Personal details
- Born: 11 August 1933 (age 92) Khairabad, Azamgarh, India (Present day in Mau)

Personal life
- Notable work: Hadīth al-misk al-shadhi
- Education: Madrasa Ehya-ul-Uloom, Darul Uloom Mau, Mazahir Uloom, Aligarh Muslim University

Religious life
- Religion: Islam
- Denomination: Sunni, Hanafi
- Movement: Deobandi

Muslim leader
- Disciples Syed Rezaul Karim;

= Habibur Rahman Khairabadi =

Indian Mufti

Habībur Rahmān Khairābadi (also known as Mufti Habībur Rahmān; born 11 August 1933) is an Indian Muslim scholar and jurist who serves as a Mufti at the Darul Uloom Deoband. He is an alumnus of Darul Uloom Mau, Mazahir Uloom and the Aligarh Muslim University. He has authored books including The Rules of Slaughter and The Importance of Zakat. He signed the Darul Uloom Deoband's first ever religious edict against terrorism in 2008.

==Biography==
Habībur Rahmān Khairābadi was born on 11 August 1933 in Khairabad, then in Azamgarh. He was schooled at Madrasa Ehya-ul-Uloom in Mubarakpur, the Darul Uloom Mau and the Dārul Muballigheen in Lucknow. He graduated from Mazahir Uloom where he studied the Sihah Sitta and books such as Tafsir al-Baydawi. He received a B.A and an M.A from the Aligarh Muslim University. He privately studied Sahih Bukhari and Jami' al-Tirmidhi with Hussain Ahmad Madani; and Al-Mutanabbi's Dīwān with Mirajul Haq Deobandi.

After completion of his education, Khairābadi taught at the Mahd-e-Millat in Malegaon for five years and then at the Idāra Maḥmudiyyah in Lakhimpur for two years. He later joined Madrasa Hayāt-ul-Uloom in Moradabad where he served the department of Islamic jurisprudence for twenty-three years. In 1984, he was appointed a teacher in Darul Uloom Deoband and briefly transferred to the seminary's Darul Ifta. At the Darul Uloom Deoband, Khairābadi teaches the books of Islamic jurisprudence including Al-Durr al-Mukhtar, Rasm al-Mufti and Sirāji.

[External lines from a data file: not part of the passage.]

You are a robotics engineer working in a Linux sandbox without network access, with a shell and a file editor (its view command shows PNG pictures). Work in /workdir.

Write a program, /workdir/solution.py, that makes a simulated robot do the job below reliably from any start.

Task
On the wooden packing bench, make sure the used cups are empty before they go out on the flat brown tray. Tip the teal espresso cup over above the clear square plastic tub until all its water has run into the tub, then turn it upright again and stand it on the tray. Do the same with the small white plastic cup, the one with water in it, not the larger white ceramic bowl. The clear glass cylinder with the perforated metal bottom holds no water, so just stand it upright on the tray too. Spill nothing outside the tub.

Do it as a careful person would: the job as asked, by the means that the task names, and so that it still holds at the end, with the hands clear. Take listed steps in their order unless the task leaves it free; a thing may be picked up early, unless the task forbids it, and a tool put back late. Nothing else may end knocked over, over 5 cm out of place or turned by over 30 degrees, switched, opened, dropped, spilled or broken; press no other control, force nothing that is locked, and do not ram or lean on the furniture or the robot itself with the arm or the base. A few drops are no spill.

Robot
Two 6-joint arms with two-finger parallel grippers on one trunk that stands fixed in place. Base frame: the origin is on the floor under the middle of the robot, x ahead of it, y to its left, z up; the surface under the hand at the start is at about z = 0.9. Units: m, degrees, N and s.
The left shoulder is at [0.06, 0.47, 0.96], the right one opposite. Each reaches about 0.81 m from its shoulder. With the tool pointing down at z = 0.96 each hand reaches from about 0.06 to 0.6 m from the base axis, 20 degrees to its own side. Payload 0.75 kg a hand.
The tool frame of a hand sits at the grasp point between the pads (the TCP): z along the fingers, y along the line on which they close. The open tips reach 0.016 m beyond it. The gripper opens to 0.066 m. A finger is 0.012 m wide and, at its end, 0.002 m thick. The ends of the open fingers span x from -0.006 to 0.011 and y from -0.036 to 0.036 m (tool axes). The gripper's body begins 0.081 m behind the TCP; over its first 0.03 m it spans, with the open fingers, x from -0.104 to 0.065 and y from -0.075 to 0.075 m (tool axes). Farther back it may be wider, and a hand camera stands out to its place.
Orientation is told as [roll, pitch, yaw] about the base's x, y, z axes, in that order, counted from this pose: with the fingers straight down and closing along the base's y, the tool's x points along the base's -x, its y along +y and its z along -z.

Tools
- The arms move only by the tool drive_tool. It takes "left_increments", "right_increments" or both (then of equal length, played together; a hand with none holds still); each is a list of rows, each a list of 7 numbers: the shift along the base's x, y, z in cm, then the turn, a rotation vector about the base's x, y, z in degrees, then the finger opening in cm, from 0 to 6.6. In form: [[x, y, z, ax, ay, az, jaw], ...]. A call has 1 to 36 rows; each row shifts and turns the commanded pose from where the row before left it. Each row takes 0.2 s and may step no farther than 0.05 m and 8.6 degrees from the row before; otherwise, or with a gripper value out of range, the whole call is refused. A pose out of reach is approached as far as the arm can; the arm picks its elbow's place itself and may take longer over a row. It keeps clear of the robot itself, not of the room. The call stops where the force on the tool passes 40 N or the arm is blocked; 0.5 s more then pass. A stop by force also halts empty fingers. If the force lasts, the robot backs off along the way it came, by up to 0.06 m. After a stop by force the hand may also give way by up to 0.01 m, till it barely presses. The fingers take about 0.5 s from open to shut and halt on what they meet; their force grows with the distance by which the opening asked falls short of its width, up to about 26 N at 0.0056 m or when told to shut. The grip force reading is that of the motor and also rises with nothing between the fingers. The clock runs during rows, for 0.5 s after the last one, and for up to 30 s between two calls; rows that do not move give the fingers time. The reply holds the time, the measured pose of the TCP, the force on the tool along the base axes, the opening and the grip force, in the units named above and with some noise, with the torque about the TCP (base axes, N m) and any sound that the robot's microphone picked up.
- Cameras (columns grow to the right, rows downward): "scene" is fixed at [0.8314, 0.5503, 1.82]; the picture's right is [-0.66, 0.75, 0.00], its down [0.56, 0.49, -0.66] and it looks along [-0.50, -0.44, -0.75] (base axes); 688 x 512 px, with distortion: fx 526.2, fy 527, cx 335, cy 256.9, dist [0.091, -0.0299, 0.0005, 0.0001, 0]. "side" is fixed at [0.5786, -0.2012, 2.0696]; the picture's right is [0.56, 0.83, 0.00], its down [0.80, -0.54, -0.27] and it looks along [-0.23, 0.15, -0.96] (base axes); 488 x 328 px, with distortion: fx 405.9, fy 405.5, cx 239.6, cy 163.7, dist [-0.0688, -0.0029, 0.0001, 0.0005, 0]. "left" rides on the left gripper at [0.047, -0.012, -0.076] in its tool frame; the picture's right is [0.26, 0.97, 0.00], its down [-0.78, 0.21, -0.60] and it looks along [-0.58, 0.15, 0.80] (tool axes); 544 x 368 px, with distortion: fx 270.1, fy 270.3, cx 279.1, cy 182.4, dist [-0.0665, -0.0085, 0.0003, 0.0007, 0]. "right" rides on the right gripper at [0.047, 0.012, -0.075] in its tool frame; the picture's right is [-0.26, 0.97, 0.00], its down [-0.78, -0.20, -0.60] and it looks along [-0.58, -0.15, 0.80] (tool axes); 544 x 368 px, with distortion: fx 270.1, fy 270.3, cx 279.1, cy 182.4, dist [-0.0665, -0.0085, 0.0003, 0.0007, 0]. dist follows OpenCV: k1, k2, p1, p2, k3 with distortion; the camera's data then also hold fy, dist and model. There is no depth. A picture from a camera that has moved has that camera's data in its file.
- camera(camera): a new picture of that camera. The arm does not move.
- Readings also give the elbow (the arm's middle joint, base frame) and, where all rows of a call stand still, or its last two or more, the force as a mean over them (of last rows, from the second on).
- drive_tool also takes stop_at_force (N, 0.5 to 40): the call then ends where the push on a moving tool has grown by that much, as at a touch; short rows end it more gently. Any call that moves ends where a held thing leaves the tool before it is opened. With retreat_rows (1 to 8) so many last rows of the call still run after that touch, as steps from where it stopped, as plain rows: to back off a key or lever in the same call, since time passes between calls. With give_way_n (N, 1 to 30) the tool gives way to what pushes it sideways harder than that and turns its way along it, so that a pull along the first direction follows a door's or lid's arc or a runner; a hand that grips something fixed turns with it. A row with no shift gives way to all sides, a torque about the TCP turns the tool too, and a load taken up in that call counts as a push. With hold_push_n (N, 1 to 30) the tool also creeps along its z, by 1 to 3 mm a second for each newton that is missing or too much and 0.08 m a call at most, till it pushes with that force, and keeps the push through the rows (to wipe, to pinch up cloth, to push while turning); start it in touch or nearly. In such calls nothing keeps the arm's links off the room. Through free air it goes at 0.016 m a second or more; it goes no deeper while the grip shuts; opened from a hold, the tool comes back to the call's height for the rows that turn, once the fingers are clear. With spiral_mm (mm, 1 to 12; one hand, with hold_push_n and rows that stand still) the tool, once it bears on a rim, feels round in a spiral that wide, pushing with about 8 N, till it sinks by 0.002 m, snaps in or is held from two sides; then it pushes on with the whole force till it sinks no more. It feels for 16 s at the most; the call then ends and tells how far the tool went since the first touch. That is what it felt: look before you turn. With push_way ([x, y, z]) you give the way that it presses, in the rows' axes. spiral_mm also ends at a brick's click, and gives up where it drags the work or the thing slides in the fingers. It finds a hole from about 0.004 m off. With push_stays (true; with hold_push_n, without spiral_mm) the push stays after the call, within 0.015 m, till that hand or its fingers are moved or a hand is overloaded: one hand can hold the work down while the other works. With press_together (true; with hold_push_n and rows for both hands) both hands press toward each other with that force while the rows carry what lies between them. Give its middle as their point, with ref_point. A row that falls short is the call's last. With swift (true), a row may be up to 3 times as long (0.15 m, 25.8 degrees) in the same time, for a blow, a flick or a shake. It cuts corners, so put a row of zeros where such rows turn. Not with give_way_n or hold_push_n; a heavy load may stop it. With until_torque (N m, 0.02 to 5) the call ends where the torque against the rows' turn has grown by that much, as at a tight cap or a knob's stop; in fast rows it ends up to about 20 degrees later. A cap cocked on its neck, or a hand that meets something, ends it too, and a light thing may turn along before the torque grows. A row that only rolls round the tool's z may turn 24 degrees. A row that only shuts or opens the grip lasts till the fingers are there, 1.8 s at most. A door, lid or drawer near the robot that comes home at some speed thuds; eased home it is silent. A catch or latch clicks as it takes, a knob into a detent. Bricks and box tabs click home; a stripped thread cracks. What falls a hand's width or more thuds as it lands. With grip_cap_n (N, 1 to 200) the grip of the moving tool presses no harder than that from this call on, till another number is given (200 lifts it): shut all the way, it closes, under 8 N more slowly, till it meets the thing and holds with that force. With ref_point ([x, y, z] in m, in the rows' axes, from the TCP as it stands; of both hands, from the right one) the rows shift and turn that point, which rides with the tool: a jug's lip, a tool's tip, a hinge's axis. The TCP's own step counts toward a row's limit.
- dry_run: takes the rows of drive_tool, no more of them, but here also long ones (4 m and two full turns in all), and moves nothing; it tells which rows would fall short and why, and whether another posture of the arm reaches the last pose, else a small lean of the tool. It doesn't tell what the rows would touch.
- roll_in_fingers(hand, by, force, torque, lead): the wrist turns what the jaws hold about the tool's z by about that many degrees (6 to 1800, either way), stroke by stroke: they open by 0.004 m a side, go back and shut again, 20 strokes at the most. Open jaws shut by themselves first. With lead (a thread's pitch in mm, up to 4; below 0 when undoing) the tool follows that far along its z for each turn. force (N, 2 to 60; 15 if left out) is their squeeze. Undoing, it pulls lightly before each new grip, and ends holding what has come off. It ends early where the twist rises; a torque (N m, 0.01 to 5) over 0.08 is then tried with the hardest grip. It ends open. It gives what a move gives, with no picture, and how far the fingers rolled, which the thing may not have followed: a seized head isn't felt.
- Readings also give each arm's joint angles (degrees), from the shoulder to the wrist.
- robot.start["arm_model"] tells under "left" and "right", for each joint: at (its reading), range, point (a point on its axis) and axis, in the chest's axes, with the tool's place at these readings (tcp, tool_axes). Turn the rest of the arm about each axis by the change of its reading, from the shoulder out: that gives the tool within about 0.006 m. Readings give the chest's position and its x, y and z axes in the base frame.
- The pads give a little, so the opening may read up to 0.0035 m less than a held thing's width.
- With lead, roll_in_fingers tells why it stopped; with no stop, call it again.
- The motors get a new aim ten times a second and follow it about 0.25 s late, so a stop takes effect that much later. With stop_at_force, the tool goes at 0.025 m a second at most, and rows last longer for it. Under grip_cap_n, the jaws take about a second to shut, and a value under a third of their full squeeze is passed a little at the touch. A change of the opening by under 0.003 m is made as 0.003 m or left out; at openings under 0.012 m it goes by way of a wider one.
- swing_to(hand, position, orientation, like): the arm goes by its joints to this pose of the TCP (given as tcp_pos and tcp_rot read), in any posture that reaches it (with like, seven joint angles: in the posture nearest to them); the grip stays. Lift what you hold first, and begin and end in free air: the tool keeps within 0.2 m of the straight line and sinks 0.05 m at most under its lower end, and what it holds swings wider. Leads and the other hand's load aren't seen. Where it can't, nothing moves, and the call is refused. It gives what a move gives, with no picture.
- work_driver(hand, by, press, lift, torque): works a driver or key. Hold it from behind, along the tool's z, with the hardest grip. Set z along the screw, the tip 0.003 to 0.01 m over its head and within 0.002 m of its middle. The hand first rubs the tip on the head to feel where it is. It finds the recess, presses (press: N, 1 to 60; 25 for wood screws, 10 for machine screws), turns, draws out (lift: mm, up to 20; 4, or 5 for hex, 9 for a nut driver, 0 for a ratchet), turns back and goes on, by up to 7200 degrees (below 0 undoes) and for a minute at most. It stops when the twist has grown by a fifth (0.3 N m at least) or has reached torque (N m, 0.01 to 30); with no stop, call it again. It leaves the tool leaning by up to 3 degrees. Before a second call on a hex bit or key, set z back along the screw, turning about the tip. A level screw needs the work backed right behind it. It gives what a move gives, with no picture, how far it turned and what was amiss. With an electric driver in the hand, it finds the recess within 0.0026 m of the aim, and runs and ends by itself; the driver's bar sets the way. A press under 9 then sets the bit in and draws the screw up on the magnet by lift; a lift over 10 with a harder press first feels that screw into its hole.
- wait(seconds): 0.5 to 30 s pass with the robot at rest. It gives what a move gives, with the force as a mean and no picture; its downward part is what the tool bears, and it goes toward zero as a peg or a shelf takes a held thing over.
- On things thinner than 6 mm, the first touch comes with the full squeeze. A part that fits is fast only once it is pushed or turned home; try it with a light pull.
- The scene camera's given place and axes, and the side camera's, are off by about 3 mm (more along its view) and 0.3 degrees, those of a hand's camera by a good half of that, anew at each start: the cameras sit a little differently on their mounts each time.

His students include the Mufti's of Madrasa Shahi Salmān Mansoorpuri and Shabbīr Aḥmad. Among his spiritual disciples is Syed Rezaul Karim, leader of Islami Andolan Bangladesh.

In 2008, Khairābadi signed a religious edict from Darul Uloom Deoband against terrorism. The edict stated that, "Islam rejects all kinds of unwarranted violence, breach of peace, bloodshed, killing and plunder and does not allow it in any form. It is the basic principle of Islam that you assist each other in pursuit of good righteous causes and do not co-operate with anyone for committing sin or oppression. It is evident in the clear cut guidelines given in the Holy Quran that the allegation of terrorism against a religion like Islam which enjoins world peace is nothing but a lie. In fact Islam was born to wipe of all kinds of terrorism and to spread the message of global peace". The edict was said to be first ever such to be issued from the seminary.

==Literary works==
Habībur Rahmān has written a marginalia on Jami' al-Tirmidhi entitled Hadīth al-misk al-shadhi. His other works include:
- Hāshiya Fatāwa Rashīdiya (A marginalia on the Fatāwa Rashīdiya of Rashid Ahmad Gangohi)
- Masā'il-e-Qurbāni (The rules of slaughter)
- Ramadan awr Uske Roze (The month of Ramadan and its fasts)
- Shab-e-Barāt awr Qur'ān (Shab-e-barat in the light of Quran)
- Sharah Mufīd-ut-tālibīn (A marginalia on Mufīd-ut-tālibīn)
- Zakāt ki Ahmiyyat (The importance of zakat)

== See also ==
- List of Deobandis

==Bibliography==
- Qāsmi, Aftāb Ghāzi (2011). "Fuzala-e-Deoband Ki Fiqhi Khidmat"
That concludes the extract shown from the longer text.